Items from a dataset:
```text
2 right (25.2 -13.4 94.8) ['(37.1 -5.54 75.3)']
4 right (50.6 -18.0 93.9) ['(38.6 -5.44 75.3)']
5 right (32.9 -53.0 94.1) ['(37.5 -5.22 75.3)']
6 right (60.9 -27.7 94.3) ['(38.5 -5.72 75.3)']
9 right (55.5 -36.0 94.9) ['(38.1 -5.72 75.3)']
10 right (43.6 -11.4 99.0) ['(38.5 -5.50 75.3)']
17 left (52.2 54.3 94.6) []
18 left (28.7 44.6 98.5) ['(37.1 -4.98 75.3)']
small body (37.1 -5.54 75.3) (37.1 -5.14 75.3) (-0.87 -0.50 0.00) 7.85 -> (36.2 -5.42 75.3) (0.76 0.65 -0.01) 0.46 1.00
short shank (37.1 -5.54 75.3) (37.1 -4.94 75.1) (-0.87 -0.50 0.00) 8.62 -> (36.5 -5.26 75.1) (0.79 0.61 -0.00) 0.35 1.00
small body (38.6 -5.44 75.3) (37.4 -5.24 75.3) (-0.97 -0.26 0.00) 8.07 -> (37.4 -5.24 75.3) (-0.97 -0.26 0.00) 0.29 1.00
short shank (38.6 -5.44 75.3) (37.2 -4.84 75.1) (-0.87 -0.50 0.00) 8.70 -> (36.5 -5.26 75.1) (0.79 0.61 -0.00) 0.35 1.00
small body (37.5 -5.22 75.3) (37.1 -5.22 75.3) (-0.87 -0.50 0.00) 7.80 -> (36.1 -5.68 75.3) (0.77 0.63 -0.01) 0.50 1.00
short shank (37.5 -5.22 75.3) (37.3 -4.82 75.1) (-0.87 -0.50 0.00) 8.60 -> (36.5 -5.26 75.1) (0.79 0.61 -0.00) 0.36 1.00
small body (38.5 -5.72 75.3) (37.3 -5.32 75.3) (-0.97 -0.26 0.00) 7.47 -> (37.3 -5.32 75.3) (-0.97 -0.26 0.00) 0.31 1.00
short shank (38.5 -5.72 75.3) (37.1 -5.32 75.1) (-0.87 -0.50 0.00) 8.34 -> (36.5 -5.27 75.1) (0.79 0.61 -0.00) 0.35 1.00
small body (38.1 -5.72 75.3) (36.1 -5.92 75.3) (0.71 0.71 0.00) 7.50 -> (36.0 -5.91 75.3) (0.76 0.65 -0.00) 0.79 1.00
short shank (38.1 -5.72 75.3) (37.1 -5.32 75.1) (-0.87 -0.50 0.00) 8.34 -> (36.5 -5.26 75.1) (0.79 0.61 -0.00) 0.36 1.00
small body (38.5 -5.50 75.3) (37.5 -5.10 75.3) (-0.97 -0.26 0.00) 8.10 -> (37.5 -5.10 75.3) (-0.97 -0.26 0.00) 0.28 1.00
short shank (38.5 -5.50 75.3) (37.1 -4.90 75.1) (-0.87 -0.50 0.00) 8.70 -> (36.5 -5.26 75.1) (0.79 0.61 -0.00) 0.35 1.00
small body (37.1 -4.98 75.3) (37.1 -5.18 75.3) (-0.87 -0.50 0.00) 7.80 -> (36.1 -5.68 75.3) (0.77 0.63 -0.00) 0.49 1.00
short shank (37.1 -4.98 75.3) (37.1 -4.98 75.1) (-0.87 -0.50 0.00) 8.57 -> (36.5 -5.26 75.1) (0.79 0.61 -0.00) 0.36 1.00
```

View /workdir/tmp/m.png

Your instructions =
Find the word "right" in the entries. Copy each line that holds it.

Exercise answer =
2 right (25.2 -13.4 94.8) ['(37.1 -5.54 75.3)']
4 right (50.6 -18.0 93.9) ['(38.6 -5.44 75.3)']
5 right (32.9 -53.0 94.1) ['(37.5 -5.22 75.3)']
6 right (60.9 -27.7 94.3) ['(38.5 -5.72 75.3)']
9 right (55.5 -36.0 94.9) ['(38.1 -5.72 75.3)']
10 right (43.6 -11.4 99.0) ['(38.5 -5.50 75.3)']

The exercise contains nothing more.